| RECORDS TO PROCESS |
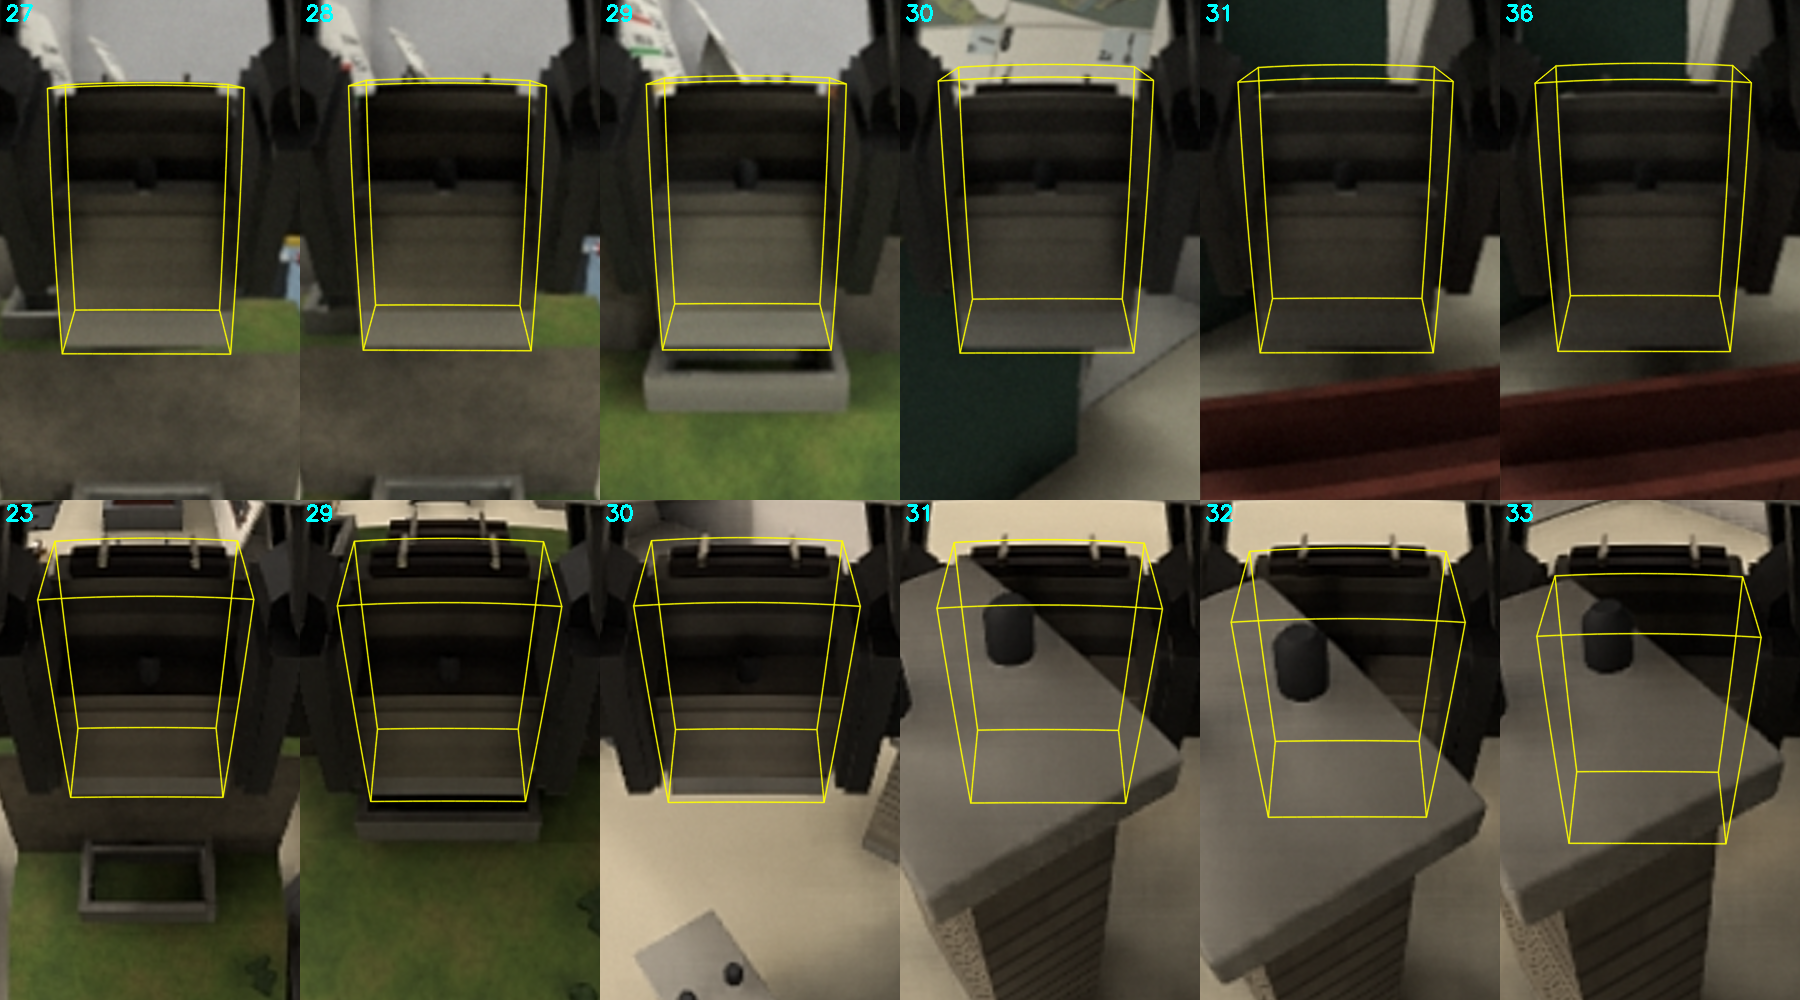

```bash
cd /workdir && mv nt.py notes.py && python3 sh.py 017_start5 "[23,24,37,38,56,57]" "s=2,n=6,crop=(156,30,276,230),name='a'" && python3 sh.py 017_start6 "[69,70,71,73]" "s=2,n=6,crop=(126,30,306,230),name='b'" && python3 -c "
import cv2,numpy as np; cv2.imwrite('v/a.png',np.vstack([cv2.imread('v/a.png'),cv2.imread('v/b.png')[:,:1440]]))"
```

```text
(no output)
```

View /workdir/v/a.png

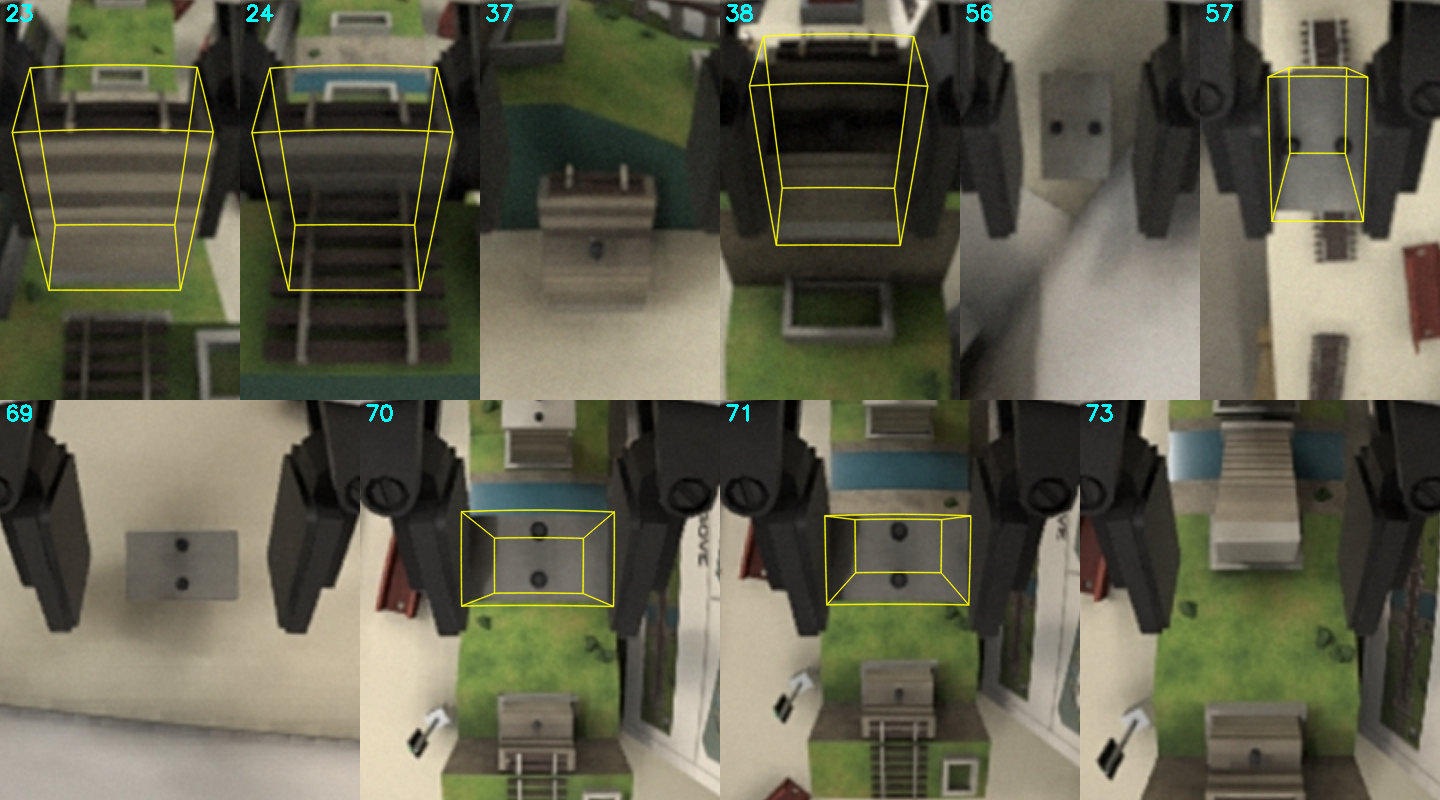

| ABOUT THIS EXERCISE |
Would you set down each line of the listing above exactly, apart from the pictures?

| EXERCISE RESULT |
```bash
cd /workdir && mv nt.py notes.py && python3 sh.py 017_start5 "[23,24,37,38,56,57]" "s=2,n=6,crop=(156,30,276,230),name='a'" && python3 sh.py 017_start6 "[69,70,71,73]" "s=2,n=6,crop=(126,30,306,230),name='b'" && python3 -c "
import cv2,numpy as np; cv2.imwrite('v/a.png',np.vstack([cv2.imread('v/a.png'),cv2.imread('v/b.png')[:,:1440]]))"
```

```text
(no output)
```

View /workdir/v/a.png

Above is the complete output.